Secretary of State of New Hampshire
- In office 1875 – 1876 1872 – 1873

Personal details
- Born: February 26, 1833 Epping, New Hampshire
- Died: February 21, 1895 (aged 61) Epping, New Hampshire
- Party: Republican

= Benjamin F. Prescott =

American politician (1833-1895)

Benjamin Franklin Prescott (February 26, 1833 – February 21, 1895) was an American lawyer, newspaper editor, and politician from Epping, New Hampshire, who served as the 36th governor of New Hampshire.

==Early life and education==
Benjamin F. Prescott was born in Epping, New Hampshire, on February 26, 1833. He attended Pembroke Academy and Phillips Exeter Academy before graduating from Dartmouth College in 1856.

== Career ==
Prescott studied law and was admitted to the New Hampshire Bar Association. He then established a private legal practice in Concord, New Hampshire and became active in the Republican Party. He served as secretary of the Republican State Committee from 1859 to 1874. He was also secretary of New Hampshire's Electoral College members every four years from 1860 to 1880.

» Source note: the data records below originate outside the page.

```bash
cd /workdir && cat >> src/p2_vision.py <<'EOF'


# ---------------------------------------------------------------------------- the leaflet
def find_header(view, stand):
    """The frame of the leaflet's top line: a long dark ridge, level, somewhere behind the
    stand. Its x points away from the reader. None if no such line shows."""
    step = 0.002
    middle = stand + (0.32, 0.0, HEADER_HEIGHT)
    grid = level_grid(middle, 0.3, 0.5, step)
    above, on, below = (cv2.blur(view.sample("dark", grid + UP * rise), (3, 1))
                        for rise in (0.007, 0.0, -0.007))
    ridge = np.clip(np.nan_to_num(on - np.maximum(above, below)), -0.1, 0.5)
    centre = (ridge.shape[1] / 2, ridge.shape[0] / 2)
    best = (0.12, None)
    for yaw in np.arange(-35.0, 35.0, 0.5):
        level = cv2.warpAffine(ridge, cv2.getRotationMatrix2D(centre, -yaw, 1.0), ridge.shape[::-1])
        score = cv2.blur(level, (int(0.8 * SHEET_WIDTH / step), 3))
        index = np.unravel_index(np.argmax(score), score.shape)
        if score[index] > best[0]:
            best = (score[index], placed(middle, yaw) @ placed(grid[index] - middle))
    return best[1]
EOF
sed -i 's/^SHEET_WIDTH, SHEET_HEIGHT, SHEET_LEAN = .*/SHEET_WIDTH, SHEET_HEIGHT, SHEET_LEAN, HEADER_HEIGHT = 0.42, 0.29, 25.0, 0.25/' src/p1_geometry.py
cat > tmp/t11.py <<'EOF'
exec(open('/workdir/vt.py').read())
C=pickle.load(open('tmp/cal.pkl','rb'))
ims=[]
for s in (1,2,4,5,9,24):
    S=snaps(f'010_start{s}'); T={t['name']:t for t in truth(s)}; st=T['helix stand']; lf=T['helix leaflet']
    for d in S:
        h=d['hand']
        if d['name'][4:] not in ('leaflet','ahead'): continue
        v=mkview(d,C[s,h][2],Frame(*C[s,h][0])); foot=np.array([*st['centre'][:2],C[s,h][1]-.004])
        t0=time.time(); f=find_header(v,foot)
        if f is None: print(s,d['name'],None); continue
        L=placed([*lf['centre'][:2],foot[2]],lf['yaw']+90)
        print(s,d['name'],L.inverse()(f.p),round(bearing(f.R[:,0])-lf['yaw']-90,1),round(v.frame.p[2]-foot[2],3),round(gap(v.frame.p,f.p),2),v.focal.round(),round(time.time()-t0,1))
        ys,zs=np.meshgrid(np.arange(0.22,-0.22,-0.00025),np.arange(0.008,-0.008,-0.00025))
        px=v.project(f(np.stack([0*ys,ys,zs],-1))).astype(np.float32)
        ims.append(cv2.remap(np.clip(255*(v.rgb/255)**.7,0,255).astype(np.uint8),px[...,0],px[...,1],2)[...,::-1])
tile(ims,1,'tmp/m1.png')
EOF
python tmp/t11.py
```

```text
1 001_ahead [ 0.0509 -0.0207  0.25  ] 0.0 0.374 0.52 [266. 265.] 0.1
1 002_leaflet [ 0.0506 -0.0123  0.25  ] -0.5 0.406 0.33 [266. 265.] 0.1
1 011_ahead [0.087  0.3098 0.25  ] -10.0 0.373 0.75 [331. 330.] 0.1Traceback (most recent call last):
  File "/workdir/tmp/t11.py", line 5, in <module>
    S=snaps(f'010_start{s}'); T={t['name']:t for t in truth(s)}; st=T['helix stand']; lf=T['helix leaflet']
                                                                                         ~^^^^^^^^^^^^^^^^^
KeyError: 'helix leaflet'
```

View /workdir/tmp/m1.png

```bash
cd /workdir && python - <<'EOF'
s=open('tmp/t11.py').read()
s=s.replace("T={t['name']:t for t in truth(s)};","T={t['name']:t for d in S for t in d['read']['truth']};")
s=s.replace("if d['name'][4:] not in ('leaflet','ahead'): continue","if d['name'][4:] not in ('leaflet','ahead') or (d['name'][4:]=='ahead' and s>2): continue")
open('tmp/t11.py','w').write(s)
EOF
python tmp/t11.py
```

In 1859, Prescott became editor of the Independent Democrat, a Republican newspaper that opposed slavery and endorsed the Abraham Lincoln administration.

Prescott was a New England special agent for the United States Department of the Treasury from 1865 to 1869, responsible to audit and report on the activities of customs collectors at border crossing and ports. He was New Hampshire Secretary of State from 1872 to 1873 and 1875 to 1876.

In 1877, Prescott was elected to a one-year term as governor. He was reelected in 1878, and served from June 7, 1877, to June 5, 1879. During his term, the state constitution was revised and construction began on a new state prison in Concord.

Prescott remained active in politics after leaving office, serving as chairman of the 1880 state Republican convention and a Delegate to the 1880 Republican National Convention. From 1887 to 1893, Prescott served on the state New Hampshire Board of Railroad Commissioners.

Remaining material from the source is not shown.